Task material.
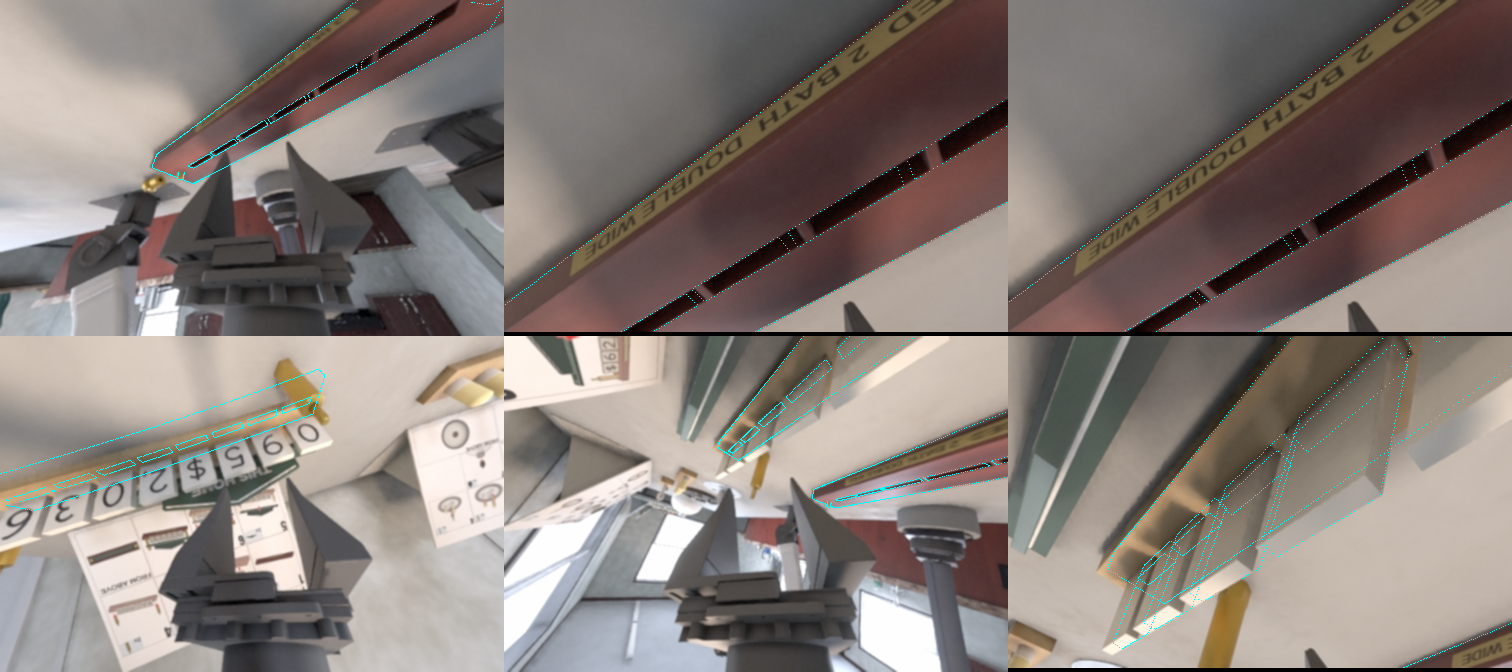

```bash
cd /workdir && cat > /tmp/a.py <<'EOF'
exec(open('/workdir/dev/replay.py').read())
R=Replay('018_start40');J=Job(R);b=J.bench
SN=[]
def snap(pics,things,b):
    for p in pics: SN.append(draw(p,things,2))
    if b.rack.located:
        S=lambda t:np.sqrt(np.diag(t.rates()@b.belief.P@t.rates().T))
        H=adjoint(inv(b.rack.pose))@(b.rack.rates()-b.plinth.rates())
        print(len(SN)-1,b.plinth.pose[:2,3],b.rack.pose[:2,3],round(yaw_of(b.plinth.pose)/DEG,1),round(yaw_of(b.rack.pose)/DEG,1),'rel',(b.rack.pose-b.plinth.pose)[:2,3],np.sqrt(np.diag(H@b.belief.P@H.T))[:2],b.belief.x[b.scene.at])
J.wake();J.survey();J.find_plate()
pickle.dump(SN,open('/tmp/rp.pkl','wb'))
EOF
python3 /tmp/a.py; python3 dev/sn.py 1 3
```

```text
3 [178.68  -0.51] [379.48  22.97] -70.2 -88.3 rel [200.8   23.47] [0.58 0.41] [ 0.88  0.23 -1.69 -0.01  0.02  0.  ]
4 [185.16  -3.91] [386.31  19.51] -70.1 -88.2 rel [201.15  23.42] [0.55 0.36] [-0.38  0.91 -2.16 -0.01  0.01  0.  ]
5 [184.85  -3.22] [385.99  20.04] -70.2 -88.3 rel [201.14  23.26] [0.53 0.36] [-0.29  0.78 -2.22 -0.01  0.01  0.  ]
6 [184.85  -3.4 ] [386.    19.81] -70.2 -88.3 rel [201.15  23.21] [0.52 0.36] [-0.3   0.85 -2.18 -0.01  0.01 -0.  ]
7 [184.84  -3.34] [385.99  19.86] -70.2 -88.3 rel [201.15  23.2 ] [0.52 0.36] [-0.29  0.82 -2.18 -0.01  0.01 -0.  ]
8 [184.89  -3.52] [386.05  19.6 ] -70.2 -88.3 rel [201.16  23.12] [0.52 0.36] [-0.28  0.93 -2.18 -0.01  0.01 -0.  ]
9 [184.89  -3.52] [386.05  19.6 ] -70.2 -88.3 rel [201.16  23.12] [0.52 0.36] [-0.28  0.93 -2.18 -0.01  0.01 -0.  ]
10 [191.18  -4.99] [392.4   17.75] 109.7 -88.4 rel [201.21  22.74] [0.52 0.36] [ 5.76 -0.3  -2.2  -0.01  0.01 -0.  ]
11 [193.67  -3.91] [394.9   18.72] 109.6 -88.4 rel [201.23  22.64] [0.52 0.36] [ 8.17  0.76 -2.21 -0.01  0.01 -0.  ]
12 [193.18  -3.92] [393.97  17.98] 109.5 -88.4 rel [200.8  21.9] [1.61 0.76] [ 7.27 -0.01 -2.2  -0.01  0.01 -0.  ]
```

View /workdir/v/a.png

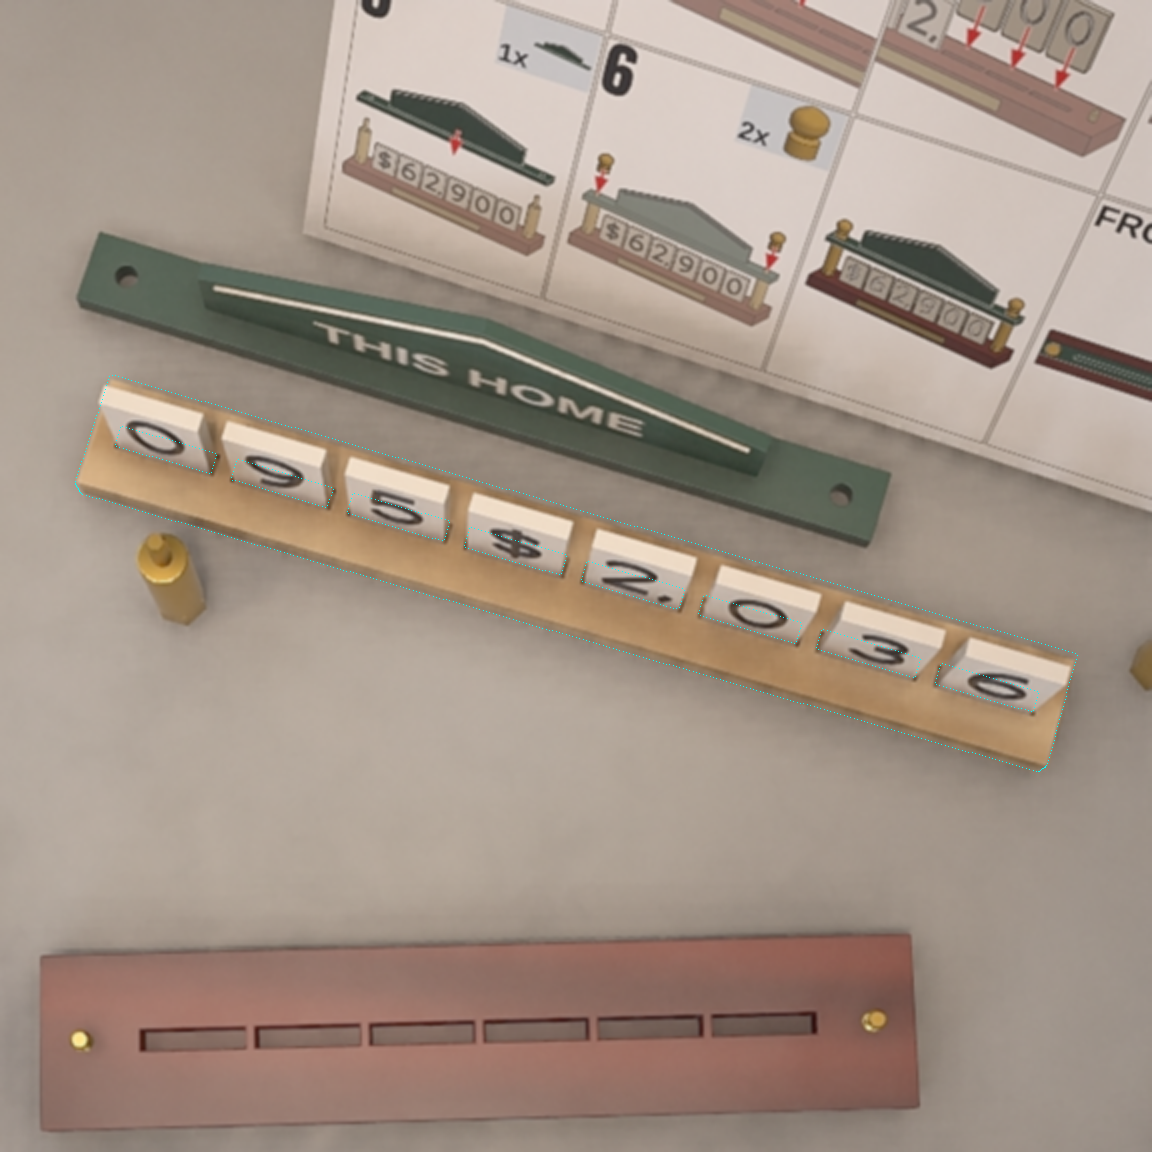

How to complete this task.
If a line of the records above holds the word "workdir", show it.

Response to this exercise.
cd /workdir && cat > /tmp/a.py <<'EOF'
exec(open('/workdir/dev/replay.py').read())
View /workdir/v/a.png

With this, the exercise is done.